Member of Parliament for Vaudreuil-Soulanges
- In office October 25, 1993 – June 28, 2004
- Preceded by: Pierre Cadieux
- Succeeded by: Meili Faille

Personal details
- Born: November 27, 1949 Avellino, Italy
- Died: November 21, 2012 (aged 62) Toronto, Ontario, Canada
- Party: Liberal
- Spouse: Mary-Alice Discepola
- Children: Lisa Discepola, Marco Discepola, Laura Discepola, Michele Discepola

= Nick Discepola =

Italian-born Canadian politician and businessman

Nunzio "Nick" Discepola (November 27, 1949 – November 21, 2012) was an Italian-born Canadian politician and businessman.

==Education and career==
Discepola obtained a Bachelor of Science (1972) and a Master of Business Administration (1977) from McGill University.

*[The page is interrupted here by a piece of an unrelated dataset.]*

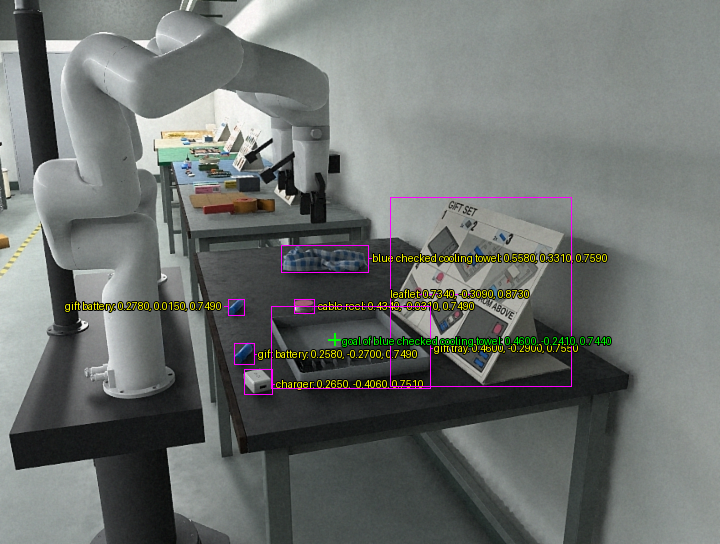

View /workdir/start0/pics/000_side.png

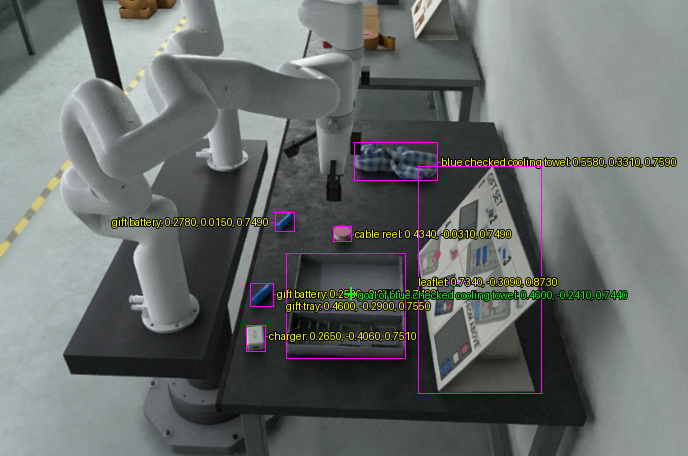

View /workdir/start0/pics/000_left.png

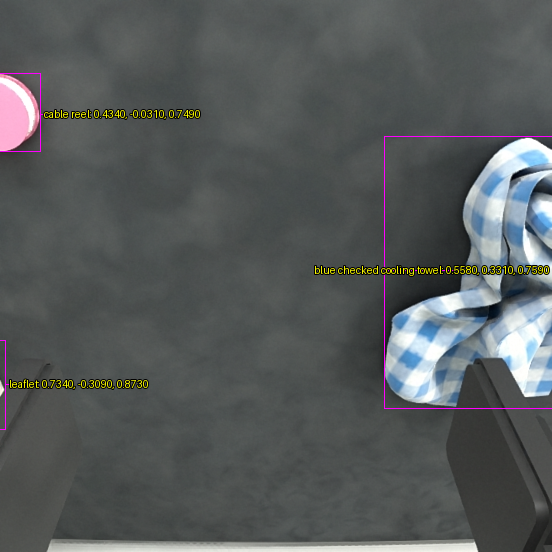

Before founding his own company in the high tech sector "N.D. Computer Resources" at the age of 26, he worked for Bell Canada and the federal government as a computer specialist.

From 1989 to 1992 he served as mayor of Kirkland, Quebec.

Discepola was a Member of Parliament representing the Liberal Party of Canada in the House of Commons of Canada in the riding of Vaudreuil from 1993 to 1997 (serving as Parliamentary Secretary to the Solicitor General from 1996 to 1998), and then Vaudreuil-Soulanges between 1997 and 2004. In 2004, he lost his seat to the Bloc Québécois's Meili Faille.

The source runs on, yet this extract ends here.